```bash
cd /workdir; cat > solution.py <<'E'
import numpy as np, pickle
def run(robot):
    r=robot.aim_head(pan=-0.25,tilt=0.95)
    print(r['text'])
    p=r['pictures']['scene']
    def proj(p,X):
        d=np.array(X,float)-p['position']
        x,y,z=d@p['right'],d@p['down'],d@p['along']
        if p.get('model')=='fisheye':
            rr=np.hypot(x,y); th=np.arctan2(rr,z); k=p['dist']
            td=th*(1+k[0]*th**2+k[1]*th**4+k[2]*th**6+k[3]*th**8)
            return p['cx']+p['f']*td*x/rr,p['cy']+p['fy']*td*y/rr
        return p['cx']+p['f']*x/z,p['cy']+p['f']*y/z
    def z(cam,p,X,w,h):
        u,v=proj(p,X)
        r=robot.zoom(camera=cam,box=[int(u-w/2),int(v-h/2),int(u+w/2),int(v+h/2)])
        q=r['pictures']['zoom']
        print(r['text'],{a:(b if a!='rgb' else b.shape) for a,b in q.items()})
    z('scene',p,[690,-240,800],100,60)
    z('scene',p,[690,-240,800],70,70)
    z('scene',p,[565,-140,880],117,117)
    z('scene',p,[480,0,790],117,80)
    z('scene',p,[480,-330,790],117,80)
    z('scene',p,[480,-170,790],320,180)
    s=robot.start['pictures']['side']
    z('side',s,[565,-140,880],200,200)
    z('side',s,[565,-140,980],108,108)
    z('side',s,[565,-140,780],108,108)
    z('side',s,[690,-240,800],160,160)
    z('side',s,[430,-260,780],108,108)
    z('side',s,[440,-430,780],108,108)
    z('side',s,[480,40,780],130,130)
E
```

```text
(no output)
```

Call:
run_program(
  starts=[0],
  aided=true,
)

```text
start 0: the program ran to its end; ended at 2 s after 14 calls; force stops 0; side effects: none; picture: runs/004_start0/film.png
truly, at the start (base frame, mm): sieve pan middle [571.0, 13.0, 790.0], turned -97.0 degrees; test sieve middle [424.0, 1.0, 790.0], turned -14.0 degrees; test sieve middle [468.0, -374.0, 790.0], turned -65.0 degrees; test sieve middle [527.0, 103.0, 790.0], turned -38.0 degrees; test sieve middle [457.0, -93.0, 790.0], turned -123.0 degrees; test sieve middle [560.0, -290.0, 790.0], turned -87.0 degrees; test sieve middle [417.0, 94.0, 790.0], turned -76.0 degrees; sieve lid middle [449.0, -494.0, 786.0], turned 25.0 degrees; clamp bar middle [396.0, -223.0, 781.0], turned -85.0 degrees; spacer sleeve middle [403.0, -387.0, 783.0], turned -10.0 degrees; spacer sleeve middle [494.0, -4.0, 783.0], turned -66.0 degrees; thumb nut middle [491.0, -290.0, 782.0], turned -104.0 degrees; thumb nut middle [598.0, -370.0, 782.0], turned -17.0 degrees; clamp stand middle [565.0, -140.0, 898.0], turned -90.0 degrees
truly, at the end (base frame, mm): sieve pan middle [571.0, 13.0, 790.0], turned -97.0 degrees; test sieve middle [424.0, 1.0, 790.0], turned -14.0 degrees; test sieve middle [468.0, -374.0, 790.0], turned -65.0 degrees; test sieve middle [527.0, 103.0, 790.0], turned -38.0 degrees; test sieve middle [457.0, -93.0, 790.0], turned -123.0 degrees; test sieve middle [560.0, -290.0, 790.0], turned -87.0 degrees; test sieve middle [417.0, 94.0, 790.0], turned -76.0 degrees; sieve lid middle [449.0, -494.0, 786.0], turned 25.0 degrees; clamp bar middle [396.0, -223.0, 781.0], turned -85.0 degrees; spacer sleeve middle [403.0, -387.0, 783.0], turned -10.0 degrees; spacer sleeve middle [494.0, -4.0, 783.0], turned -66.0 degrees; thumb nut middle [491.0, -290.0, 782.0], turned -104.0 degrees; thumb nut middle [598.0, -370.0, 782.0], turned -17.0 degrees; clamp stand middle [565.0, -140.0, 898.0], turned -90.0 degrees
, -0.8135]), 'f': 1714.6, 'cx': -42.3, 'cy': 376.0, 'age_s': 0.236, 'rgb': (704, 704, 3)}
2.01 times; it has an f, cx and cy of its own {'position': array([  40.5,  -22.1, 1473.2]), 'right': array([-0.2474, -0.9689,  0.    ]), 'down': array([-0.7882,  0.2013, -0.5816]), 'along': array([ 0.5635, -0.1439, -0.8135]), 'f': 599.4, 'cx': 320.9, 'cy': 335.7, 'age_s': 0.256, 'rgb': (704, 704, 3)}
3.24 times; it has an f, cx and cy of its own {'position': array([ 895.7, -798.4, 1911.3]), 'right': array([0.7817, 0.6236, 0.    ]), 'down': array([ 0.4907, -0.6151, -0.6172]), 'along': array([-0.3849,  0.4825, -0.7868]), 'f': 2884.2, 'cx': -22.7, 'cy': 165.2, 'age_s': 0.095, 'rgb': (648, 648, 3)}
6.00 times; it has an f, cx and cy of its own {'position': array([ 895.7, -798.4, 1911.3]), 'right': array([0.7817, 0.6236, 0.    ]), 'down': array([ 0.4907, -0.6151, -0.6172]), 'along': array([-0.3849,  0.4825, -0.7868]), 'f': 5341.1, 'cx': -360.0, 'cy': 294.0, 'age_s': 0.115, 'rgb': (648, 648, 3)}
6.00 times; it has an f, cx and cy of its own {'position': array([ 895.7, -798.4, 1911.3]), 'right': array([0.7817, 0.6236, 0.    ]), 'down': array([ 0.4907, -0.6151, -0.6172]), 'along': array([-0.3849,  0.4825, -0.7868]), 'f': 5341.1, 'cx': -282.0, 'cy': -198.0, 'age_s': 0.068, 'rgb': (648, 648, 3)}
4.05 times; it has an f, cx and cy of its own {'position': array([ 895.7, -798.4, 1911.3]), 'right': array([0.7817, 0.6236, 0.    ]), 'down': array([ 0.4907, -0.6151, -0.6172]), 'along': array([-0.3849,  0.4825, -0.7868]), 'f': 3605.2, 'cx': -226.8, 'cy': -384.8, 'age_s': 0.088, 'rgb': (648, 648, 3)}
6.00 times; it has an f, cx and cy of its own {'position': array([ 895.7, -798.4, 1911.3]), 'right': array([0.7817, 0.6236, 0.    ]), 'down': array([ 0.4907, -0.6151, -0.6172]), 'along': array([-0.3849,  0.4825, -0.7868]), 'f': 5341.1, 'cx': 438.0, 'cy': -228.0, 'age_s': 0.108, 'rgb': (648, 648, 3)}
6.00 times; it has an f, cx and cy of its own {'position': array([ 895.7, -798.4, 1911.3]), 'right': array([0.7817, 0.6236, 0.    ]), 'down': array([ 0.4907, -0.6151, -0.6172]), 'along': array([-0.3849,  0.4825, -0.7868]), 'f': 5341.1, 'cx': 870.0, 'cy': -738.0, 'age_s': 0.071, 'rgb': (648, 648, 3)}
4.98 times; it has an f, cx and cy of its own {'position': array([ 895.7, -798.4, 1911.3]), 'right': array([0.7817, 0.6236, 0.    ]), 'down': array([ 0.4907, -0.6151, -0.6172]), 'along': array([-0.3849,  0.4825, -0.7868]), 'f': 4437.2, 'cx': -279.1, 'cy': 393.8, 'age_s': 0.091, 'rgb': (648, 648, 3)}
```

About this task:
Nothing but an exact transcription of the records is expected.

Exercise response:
```bash
cd /workdir; cat > solution.py <<'E'
import numpy as np, pickle
def run(robot):
    r=robot.aim_head(pan=-0.25,tilt=0.95)
    print(r['text'])
    p=r['pictures']['scene']
    def proj(p,X):
        d=np.array(X,float)-p['position']
        x,y,z=d@p['right'],d@p['down'],d@p['along']
        if p.get('model')=='fisheye':
            rr=np.hypot(x,y); th=np.arctan2(rr,z); k=p['dist']
            td=th*(1+k[0]*th**2+k[1]*th**4+k[2]*th**6+k[3]*th**8)
            return p['cx']+p['f']*td*x/rr,p['cy']+p['fy']*td*y/rr
        return p['cx']+p['f']*x/z,p['cy']+p['f']*y/z
    def z(cam,p,X,w,h):
        u,v=proj(p,X)
        r=robot.zoom(camera=cam,box=[int(u-w/2),int(v-h/2),int(u+w/2),int(v+h/2)])
        q=r['pictures']['zoom']
        print(r['text'],{a:(b if a!='rgb' else b.shape) for a,b in q.items()})
    z('scene',p,[690,-240,800],100,60)
    z('scene',p,[690,-240,800],70,70)
    z('scene',p,[565,-140,880],117,117)
    z('scene',p,[480,0,790],117,80)
    z('scene',p,[480,-330,790],117,80)
    z('scene',p,[480,-170,790],320,180)
    s=robot.start['pictures']['side']
    z('side',s,[565,-140,880],200,200)
    z('side',s,[565,-140,980],108,108)
    z('side',s,[565,-140,780],108,108)
    z('side',s,[690,-240,800],160,160)
    z('side',s,[430,-260,780],108,108)
    z('side',s,[440,-430,780],108,108)
    z('side',s,[480,40,780],130,130)
E
```

```text
(no output)
```

Call:
run_program(
  starts=[0],
  aided=true,
)

```text
start 0: the program ran to its end; ended at 2 s after 14 calls; force stops 0; side effects: none; picture: runs/004_start0/film.png
truly, at the start (base frame, mm): sieve pan middle [571.0, 13.0, 790.0], turned -97.0 degrees; test sieve middle [424.0, 1.0, 790.0], turned -14.0 degrees; test sieve middle [468.0, -374.0, 790.0], turned -65.0 degrees; test sieve middle [527.0, 103.0, 790.0], turned -38.0 degrees; test sieve middle [457.0, -93.0, 790.0], turned -123.0 degrees; test sieve middle [560.0, -290.0, 790.0], turned -87.0 degrees; test sieve middle [417.0, 94.0, 790.0], turned -76.0 degrees; sieve lid middle [449.0, -494.0, 786.0], turned 25.0 degrees; clamp bar middle [396.0, -223.0, 781.0], turned -85.0 degrees; spacer sleeve middle [403.0, -387.0, 783.0], turned -10.0 degrees; spacer sleeve middle [494.0, -4.0, 783.0], turned -66.0 degrees; thumb nut middle [491.0, -290.0, 782.0], turned -104.0 degrees; thumb nut middle [598.0, -370.0, 782.0], turned -17.0 degrees; clamp stand middle [565.0, -140.0, 898.0], turned -90.0 degrees
truly, at the end (base frame, mm): sieve pan middle [571.0, 13.0, 790.0], turned -97.0 degrees; test sieve middle [424.0, 1.0, 790.0], turned -14.0 degrees; test sieve middle [468.0, -374.0, 790.0], turned -65.0 degrees; test sieve middle [527.0, 103.0, 790.0], turned -38.0 degrees; test sieve middle [457.0, -93.0, 790.0], turned -123.0 degrees; test sieve middle [560.0, -290.0, 790.0], turned -87.0 degrees; test sieve middle [417.0, 94.0, 790.0], turned -76.0 degrees; sieve lid middle [449.0, -494.0, 786.0], turned 25.0 degrees; clamp bar middle [396.0, -223.0, 781.0], turned -85.0 degrees; spacer sleeve middle [403.0, -387.0, 783.0], turned -10.0 degrees; spacer sleeve middle [494.0, -4.0, 783.0], turned -66.0 degrees; thumb nut middle [491.0, -290.0, 782.0], turned -104.0 degrees; thumb nut middle [598.0, -370.0, 782.0], turned -17.0 degrees; clamp stand middle [565.0, -140.0, 898.0], turned -90.0 degrees
, -0.8135]), 'f': 1714.6, 'cx': -42.3, 'cy': 376.0, 'age_s': 0.236, 'rgb': (704, 704, 3)}
2.01 times; it has an f, cx and cy of its own {'position': array([  40.5,  -22.1, 1473.2]), 'right': array([-0.2474, -0.9689,  0.    ]), 'down': array([-0.7882,  0.2013, -0.5816]), 'along': array([ 0.5635, -0.1439, -0.8135]), 'f': 599.4, 'cx': 320.9, 'cy': 335.7, 'age_s': 0.256, 'rgb': (704, 704, 3)}
3.24 times; it has an f, cx and cy of its own {'position': array([ 895.7, -798.4, 1911.3]), 'right': array([0.7817, 0.6236, 0.    ]), 'down': array([ 0.4907, -0.6151, -0.6172]), 'along': array([-0.3849,  0.4825, -0.7868]), 'f': 2884.2, 'cx': -22.7, 'cy': 165.2, 'age_s': 0.095, 'rgb': (648, 648, 3)}
6.00 times; it has an f, cx and cy of its own {'position': array([ 895.7, -798.4, 1911.3]), 'right': array([0.7817, 0.6236, 0.    ]), 'down': array([ 0.4907, -0.6151, -0.6172]), 'along': array([-0.3849,  0.4825, -0.7868]), 'f': 5341.1, 'cx': -360.0, 'cy': 294.0, 'age_s': 0.115, 'rgb': (648, 648, 3)}
6.00 times; it has an f, cx and cy of its own {'position': array([ 895.7, -798.4, 1911.3]), 'right': array([0.7817, 0.6236, 0.    ]), 'down': array([ 0.4907, -0.6151, -0.6172]), 'along': array([-0.3849,  0.4825, -0.7868]), 'f': 5341.1, 'cx': -282.0, 'cy': -198.0, 'age_s': 0.068, 'rgb': (648, 648, 3)}
4.05 times; it has an f, cx and cy of its own {'position': array([ 895.7, -798.4, 1911.3]), 'right': array([0.7817, 0.6236, 0.    ]), 'down': array([ 0.4907, -0.6151, -0.6172]), 'along': array([-0.3849,  0.4825, -0.7868]), 'f': 3605.2, 'cx': -226.8, 'cy': -384.8, 'age_s': 0.088, 'rgb': (648, 648, 3)}
6.00 times; it has an f, cx and cy of its own {'position': array([ 895.7, -798.4, 1911.3]), 'right': array([0.7817, 0.6236, 0.    ]), 'down': array([ 0.4907, -0.6151, -0.6172]), 'along': array([-0.3849,  0.4825, -0.7868]), 'f': 5341.1, 'cx': 438.0, 'cy': -228.0, 'age_s': 0.108, 'rgb': (648, 648, 3)}
6.00 times; it has an f, cx and cy of its own {'position': array([ 895.7, -798.4, 1911.3]), 'right': array([0.7817, 0.6236, 0.    ]), 'down': array([ 0.4907, -0.6151, -0.6172]), 'along': array([-0.3849,  0.4825, -0.7868]), 'f': 5341.1, 'cx': 870.0, 'cy': -738.0, 'age_s': 0.071, 'rgb': (648, 648, 3)}
4.98 times; it has an f, cx and cy of its own {'position': array([ 895.7, -798.4, 1911.3]), 'right': array([0.7817, 0.6236, 0.    ]), 'down': array([ 0.4907, -0.6151, -0.6172]), 'along': array([-0.3849,  0.4825, -0.7868]), 'f': 4437.2, 'cx': -279.1, 'cy': 393.8, 'age_s': 0.091, 'rgb': (648, 648, 3)}
```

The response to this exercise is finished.